CGパースでの石壁の凸凹感の表現方法
2016/05/12
今回はCGパース作成における「ライティングとマテリアル」について書いてみようと思います。形状は、比較的単純なものを選び、家具なども有り物を使用していますので、モデリングにはあまり時間が掛かっておりません。
CGパース作成でのマテリアルに関して
今回重点的に何度も計算したのが画面右側の石壁です。
石壁の凸凹感をCGパースでどう表現するのか下記に方法を挙げます。
- ・モデリングで壁の形状に凸凹をつける
- ・マテリアルのBumpを使用する
- ・マテリアルのDisplaceを使用する
- ・ノーマルマップを使用する
遠くにある場合や、凹凸の範囲が狭い場合などはBumpで、もしくはBumpすら使わずレタッチで表現してしまう方が良い場合も多々あります。今回はDisplaceを使用して表現しようと思います。Displaceは、Bumpよりも凹凸が出ますし、壁に当てているアッパーライトにも反映されて陰影が付くので、よりリアルになります。ただ、Bumpよりも圧倒的に計算時間が掛かるので、仕事の上でその辺は、時間と要相談で進めます。
上記が石壁用に準備したmapです。
左上:ベースmap 右上:Bump・Displace用map
左下:Bump・Displace用mapをぼかしたVer 右下:Normal map(今回未使用)
良い感じに凸凹は出来ましたが、mapの細かい白黒の差まで表現されるので、砂地などざらついた質感を重視する場合には問題ないと思いますが、必要以上にノイズがあたったように見えてしまうので、mapをぼかしてノイズを抑えつつ、凸凹感は損なわないように調整しました。
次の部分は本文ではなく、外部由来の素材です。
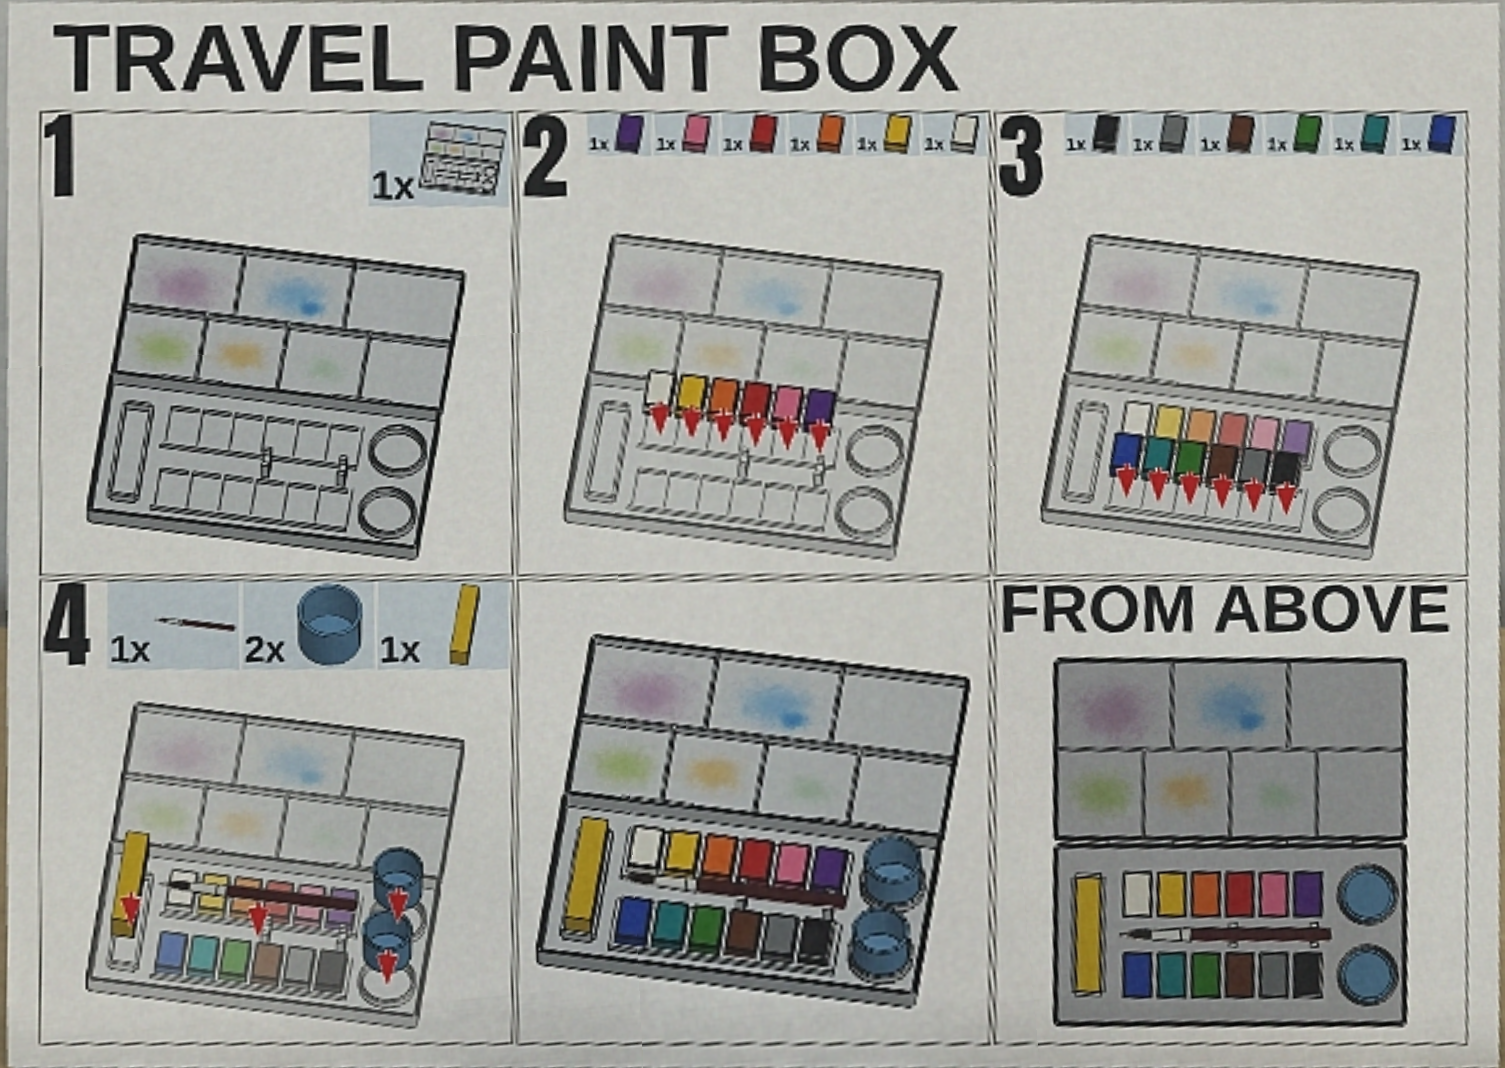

あと、コーナー部分が破れたようになったので、これはレタッチで直そうと思います。
ライティングに関して
今回のライティングは室内において補助的に部屋全体を明るくするライトを配置しましたが、基本はIESライトで対応します。
右側の石壁にあてるアッパーライトのパワーを強めながら、隣り合うライトが重ならないように調整しつつ、床に当てながらも天井にも光があたるようにしました。
光が強いので、尚更石壁の凸凹が陰影で強調されてメリハリができたかなと思います。文章にすると短くすぐ済んでしまいますが、計算しながらの調整はこれで結構時間が掛かります。感覚的な部分もあるでしょうが、もう少し効率よく煮詰める事が出来れば良いなと感じます。
レタッチに関して
今回レタッチに時間をあまり割いてません。大きな作業で言うと全体的に絵を絞ったのと、石壁のコーナーの破れを繕ったのと、ガラスに植栽の写り込みを入れたぐらいでしょうか。細かく手を加えた部分はありますが、今回は省略します。
中央部分、特に両脇の壁面に当たっているライトの部分が明るく、室内含めて全体的に暗めの印象ですが、夜のシチュエーションで落ち着いた雰囲気を与えつつ、ライトの効果で明るい部分とのメリハリが効いて、CGパース自体に締まりを持たせている印象で す。